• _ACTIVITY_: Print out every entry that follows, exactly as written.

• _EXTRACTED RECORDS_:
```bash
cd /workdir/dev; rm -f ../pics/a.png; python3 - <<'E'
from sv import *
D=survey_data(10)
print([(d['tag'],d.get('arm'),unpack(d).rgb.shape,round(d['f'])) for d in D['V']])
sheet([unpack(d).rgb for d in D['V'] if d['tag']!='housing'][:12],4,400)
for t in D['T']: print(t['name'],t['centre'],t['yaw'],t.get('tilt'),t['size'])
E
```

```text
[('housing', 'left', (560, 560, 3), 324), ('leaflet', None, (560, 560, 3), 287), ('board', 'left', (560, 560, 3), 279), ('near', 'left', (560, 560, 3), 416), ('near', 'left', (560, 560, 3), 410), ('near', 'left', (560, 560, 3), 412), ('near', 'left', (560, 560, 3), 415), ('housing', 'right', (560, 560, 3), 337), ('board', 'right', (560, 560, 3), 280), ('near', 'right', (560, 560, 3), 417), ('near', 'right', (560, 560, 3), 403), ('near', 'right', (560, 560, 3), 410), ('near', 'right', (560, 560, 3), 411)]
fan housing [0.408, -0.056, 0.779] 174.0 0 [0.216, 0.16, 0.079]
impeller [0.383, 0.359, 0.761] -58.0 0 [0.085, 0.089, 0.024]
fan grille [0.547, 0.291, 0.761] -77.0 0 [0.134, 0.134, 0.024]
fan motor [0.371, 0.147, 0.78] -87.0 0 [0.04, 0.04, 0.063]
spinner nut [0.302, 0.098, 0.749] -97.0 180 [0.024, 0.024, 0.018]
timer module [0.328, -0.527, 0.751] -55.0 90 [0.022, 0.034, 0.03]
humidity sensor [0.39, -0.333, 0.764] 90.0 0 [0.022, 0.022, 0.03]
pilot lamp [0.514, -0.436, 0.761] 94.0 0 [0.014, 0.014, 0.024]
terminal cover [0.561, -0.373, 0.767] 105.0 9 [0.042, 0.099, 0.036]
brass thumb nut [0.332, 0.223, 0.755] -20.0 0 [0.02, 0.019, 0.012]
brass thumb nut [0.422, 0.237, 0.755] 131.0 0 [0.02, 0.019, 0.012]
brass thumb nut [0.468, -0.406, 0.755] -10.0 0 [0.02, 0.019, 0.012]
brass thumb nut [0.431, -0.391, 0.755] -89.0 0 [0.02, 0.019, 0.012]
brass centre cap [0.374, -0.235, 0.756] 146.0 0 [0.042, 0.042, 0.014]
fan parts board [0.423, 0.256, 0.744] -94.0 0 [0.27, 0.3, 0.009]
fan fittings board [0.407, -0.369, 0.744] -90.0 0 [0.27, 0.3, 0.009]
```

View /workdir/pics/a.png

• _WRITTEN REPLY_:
```bash
cd /workdir/dev; rm -f ../pics/a.png; python3 - <<'E'
from sv import *
D=survey_data(10)
print([(d['tag'],d.get('arm'),unpack(d).rgb.shape,round(d['f'])) for d in D['V']])
sheet([unpack(d).rgb for d in D['V'] if d['tag']!='housing'][:12],4,400)
for t in D['T']: print(t['name'],t['centre'],t['yaw'],t.get('tilt'),t['size'])
E
```

```text
[('housing', 'left', (560, 560, 3), 324), ('leaflet', None, (560, 560, 3), 287), ('board', 'left', (560, 560, 3), 279), ('near', 'left', (560, 560, 3), 416), ('near', 'left', (560, 560, 3), 410), ('near', 'left', (560, 560, 3), 412), ('near', 'left', (560, 560, 3), 415), ('housing', 'right', (560, 560, 3), 337), ('board', 'right', (560, 560, 3), 280), ('near', 'right', (560, 560, 3), 417), ('near', 'right', (560, 560, 3), 403), ('near', 'right', (560, 560, 3), 410), ('near', 'right', (560, 560, 3), 411)]
fan housing [0.408, -0.056, 0.779] 174.0 0 [0.216, 0.16, 0.079]
impeller [0.383, 0.359, 0.761] -58.0 0 [0.085, 0.089, 0.024]
fan grille [0.547, 0.291, 0.761] -77.0 0 [0.134, 0.134, 0.024]
fan motor [0.371, 0.147, 0.78] -87.0 0 [0.04, 0.04, 0.063]
spinner nut [0.302, 0.098, 0.749] -97.0 180 [0.024, 0.024, 0.018]
timer module [0.328, -0.527, 0.751] -55.0 90 [0.022, 0.034, 0.03]
humidity sensor [0.39, -0.333, 0.764] 90.0 0 [0.022, 0.022, 0.03]
pilot lamp [0.514, -0.436, 0.761] 94.0 0 [0.014, 0.014, 0.024]
terminal cover [0.561, -0.373, 0.767] 105.0 9 [0.042, 0.099, 0.036]
brass thumb nut [0.332, 0.223, 0.755] -20.0 0 [0.02, 0.019, 0.012]
brass thumb nut [0.422, 0.237, 0.755] 131.0 0 [0.02, 0.019, 0.012]
brass thumb nut [0.468, -0.406, 0.755] -10.0 0 [0.02, 0.019, 0.012]
brass thumb nut [0.431, -0.391, 0.755] -89.0 0 [0.02, 0.019, 0.012]
brass centre cap [0.374, -0.235, 0.756] 146.0 0 [0.042, 0.042, 0.014]
fan parts board [0.423, 0.256, 0.744] -94.0 0 [0.27, 0.3, 0.009]
fan fittings board [0.407, -0.369, 0.744] -90.0 0 [0.27, 0.3, 0.009]
```

View /workdir/pics/a.png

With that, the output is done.